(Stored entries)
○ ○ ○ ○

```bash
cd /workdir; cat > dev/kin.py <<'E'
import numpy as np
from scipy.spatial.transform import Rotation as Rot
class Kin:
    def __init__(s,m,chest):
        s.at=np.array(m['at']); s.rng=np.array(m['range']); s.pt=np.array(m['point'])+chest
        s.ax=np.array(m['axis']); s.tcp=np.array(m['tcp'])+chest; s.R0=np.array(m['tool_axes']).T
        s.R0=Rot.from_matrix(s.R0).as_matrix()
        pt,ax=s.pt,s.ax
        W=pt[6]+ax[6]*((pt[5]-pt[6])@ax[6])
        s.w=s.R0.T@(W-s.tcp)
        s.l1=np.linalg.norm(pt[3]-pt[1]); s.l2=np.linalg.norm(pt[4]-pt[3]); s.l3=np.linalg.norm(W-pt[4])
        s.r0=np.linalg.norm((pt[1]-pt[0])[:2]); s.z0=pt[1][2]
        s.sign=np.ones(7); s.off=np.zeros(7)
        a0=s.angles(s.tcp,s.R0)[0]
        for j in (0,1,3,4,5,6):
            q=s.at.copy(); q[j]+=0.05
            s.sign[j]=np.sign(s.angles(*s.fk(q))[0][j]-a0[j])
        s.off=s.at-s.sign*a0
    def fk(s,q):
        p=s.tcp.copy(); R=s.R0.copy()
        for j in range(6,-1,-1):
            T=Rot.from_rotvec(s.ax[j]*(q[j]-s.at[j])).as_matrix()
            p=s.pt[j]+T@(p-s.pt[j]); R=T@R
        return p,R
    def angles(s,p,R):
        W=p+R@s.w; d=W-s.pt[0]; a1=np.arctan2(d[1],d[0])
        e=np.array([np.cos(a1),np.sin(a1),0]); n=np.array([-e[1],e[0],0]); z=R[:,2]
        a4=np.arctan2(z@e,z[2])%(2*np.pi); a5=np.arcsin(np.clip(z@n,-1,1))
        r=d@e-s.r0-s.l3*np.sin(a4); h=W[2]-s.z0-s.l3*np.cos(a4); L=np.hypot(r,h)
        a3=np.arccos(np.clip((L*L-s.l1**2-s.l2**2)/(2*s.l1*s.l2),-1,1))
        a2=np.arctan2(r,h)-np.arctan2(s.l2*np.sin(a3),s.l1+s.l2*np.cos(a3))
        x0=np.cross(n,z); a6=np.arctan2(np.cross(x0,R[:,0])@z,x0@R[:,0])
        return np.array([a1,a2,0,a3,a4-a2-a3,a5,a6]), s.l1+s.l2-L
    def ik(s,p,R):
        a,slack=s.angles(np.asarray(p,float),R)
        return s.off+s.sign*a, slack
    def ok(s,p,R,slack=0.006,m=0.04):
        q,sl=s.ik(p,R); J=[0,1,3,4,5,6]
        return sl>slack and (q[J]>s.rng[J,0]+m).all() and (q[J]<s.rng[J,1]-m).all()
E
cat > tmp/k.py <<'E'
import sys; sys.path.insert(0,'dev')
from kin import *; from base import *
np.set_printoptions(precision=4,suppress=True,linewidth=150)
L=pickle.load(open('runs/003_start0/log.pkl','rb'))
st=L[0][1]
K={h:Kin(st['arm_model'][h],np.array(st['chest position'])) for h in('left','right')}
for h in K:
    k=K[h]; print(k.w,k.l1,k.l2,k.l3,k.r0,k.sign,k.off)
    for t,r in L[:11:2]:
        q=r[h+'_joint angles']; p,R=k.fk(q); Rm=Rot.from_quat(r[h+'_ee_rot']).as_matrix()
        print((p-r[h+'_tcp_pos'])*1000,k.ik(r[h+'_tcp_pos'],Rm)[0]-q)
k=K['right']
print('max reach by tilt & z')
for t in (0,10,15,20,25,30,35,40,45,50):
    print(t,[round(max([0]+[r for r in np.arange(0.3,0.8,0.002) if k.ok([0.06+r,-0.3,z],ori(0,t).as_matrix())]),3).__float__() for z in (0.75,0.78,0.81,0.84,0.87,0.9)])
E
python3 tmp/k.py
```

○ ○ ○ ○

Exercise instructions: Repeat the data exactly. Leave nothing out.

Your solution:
```bash
cd /workdir; cat > dev/kin.py <<'E'
import numpy as np
from scipy.spatial.transform import Rotation as Rot
class Kin:
    def __init__(s,m,chest):
        s.at=np.array(m['at']); s.rng=np.array(m['range']); s.pt=np.array(m['point'])+chest
        s.ax=np.array(m['axis']); s.tcp=np.array(m['tcp'])+chest; s.R0=np.array(m['tool_axes']).T
        s.R0=Rot.from_matrix(s.R0).as_matrix()
        pt,ax=s.pt,s.ax
        W=pt[6]+ax[6]*((pt[5]-pt[6])@ax[6])
        s.w=s.R0.T@(W-s.tcp)
        s.l1=np.linalg.norm(pt[3]-pt[1]); s.l2=np.linalg.norm(pt[4]-pt[3]); s.l3=np.linalg.norm(W-pt[4])
        s.r0=np.linalg.norm((pt[1]-pt[0])[:2]); s.z0=pt[1][2]
        s.sign=np.ones(7); s.off=np.zeros(7)
        a0=s.angles(s.tcp,s.R0)[0]
        for j in (0,1,3,4,5,6):
            q=s.at.copy(); q[j]+=0.05
            s.sign[j]=np.sign(s.angles(*s.fk(q))[0][j]-a0[j])
        s.off=s.at-s.sign*a0
    def fk(s,q):
        p=s.tcp.copy(); R=s.R0.copy()
        for j in range(6,-1,-1):
            T=Rot.from_rotvec(s.ax[j]*(q[j]-s.at[j])).as_matrix()
            p=s.pt[j]+T@(p-s.pt[j]); R=T@R
        return p,R
    def angles(s,p,R):
        W=p+R@s.w; d=W-s.pt[0]; a1=np.arctan2(d[1],d[0])
        e=np.array([np.cos(a1),np.sin(a1),0]); n=np.array([-e[1],e[0],0]); z=R[:,2]
        a4=np.arctan2(z@e,z[2])%(2*np.pi); a5=np.arcsin(np.clip(z@n,-1,1))
        r=d@e-s.r0-s.l3*np.sin(a4); h=W[2]-s.z0-s.l3*np.cos(a4); L=np.hypot(r,h)
        a3=np.arccos(np.clip((L*L-s.l1**2-s.l2**2)/(2*s.l1*s.l2),-1,1))
        a2=np.arctan2(r,h)-np.arctan2(s.l2*np.sin(a3),s.l1+s.l2*np.cos(a3))
        x0=np.cross(n,z); a6=np.arctan2(np.cross(x0,R[:,0])@z,x0@R[:,0])
        return np.array([a1,a2,0,a3,a4-a2-a3,a5,a6]), s.l1+s.l2-L
    def ik(s,p,R):
        a,slack=s.angles(np.asarray(p,float),R)
        return s.off+s.sign*a, slack
    def ok(s,p,R,slack=0.006,m=0.04):
        q,sl=s.ik(p,R); J=[0,1,3,4,5,6]
        return sl>slack and (q[J]>s.rng[J,0]+m).all() and (q[J]<s.rng[J,1]-m).all()
E
cat > tmp/k.py <<'E'
import sys; sys.path.insert(0,'dev')
from kin import *; from base import *
np.set_printoptions(precision=4,suppress=True,linewidth=150)
L=pickle.load(open('runs/003_start0/log.pkl','rb'))
st=L[0][1]
K={h:Kin(st['arm_model'][h],np.array(st['chest position'])) for h in('left','right')}
for h in K:
    k=K[h]; print(k.w,k.l1,k.l2,k.l3,k.r0,k.sign,k.off)
    for t,r in L[:11:2]:
        q=r[h+'_joint angles']; p,R=k.fk(q); Rm=Rot.from_quat(r[h+'_ee_rot']).as_matrix()
        print((p-r[h+'_tcp_pos'])*1000,k.ik(r[h+'_tcp_pos'],Rm)[0]-q)
k=K['right']
print('max reach by tilt & z')
for t in (0,10,15,20,25,30,35,40,45,50):
    print(t,[round(max([0]+[r for r in np.arange(0.3,0.8,0.002) if k.ok([0.06+r,-0.3,z],ori(0,t).as_matrix())]),3).__float__() for z in (0.75,0.78,0.81,0.84,0.87,0.9)])
E
python3 tmp/k.py
```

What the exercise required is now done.